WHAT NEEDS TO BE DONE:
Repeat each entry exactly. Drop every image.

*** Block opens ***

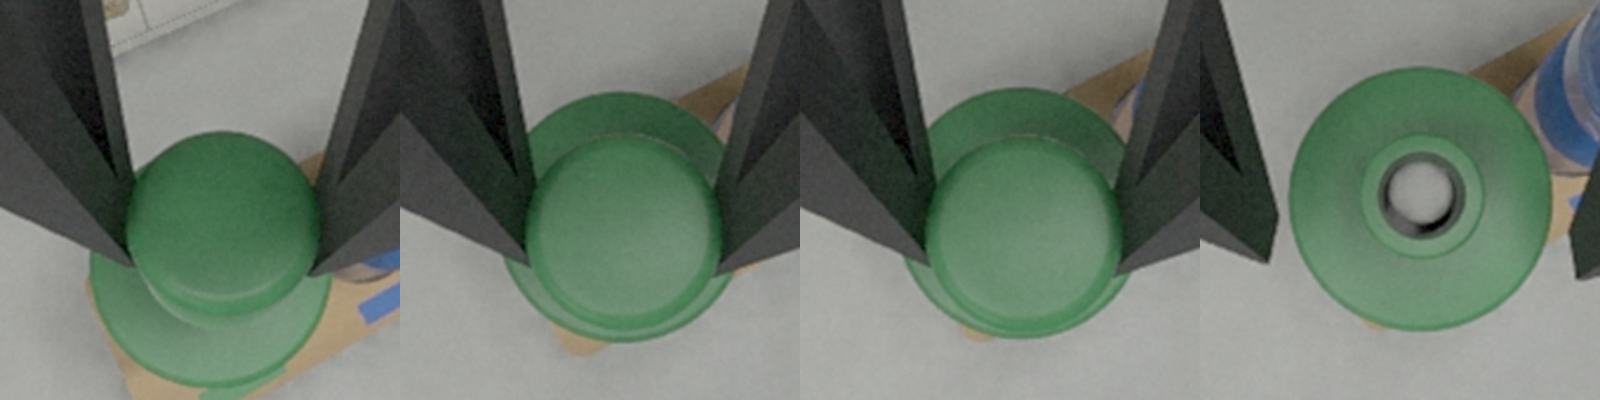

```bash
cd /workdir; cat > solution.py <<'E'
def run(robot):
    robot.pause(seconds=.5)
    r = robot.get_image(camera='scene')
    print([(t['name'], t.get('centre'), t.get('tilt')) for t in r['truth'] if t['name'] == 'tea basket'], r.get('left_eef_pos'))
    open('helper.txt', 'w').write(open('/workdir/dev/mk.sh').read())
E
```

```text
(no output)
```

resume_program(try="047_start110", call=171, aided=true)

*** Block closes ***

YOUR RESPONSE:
```bash
cd /workdir; cat > solution.py <<'E'
def run(robot):
    robot.pause(seconds=.5)
    r = robot.get_image(camera='scene')
    print([(t['name'], t.get('centre'), t.get('tilt')) for t in r['truth'] if t['name'] == 'tea basket'], r.get('left_eef_pos'))
    open('helper.txt', 'w').write(open('/workdir/dev/mk.sh').read())
E
```

```text
(no output)
```

resume_program(try="047_start110", call=171, aided=true)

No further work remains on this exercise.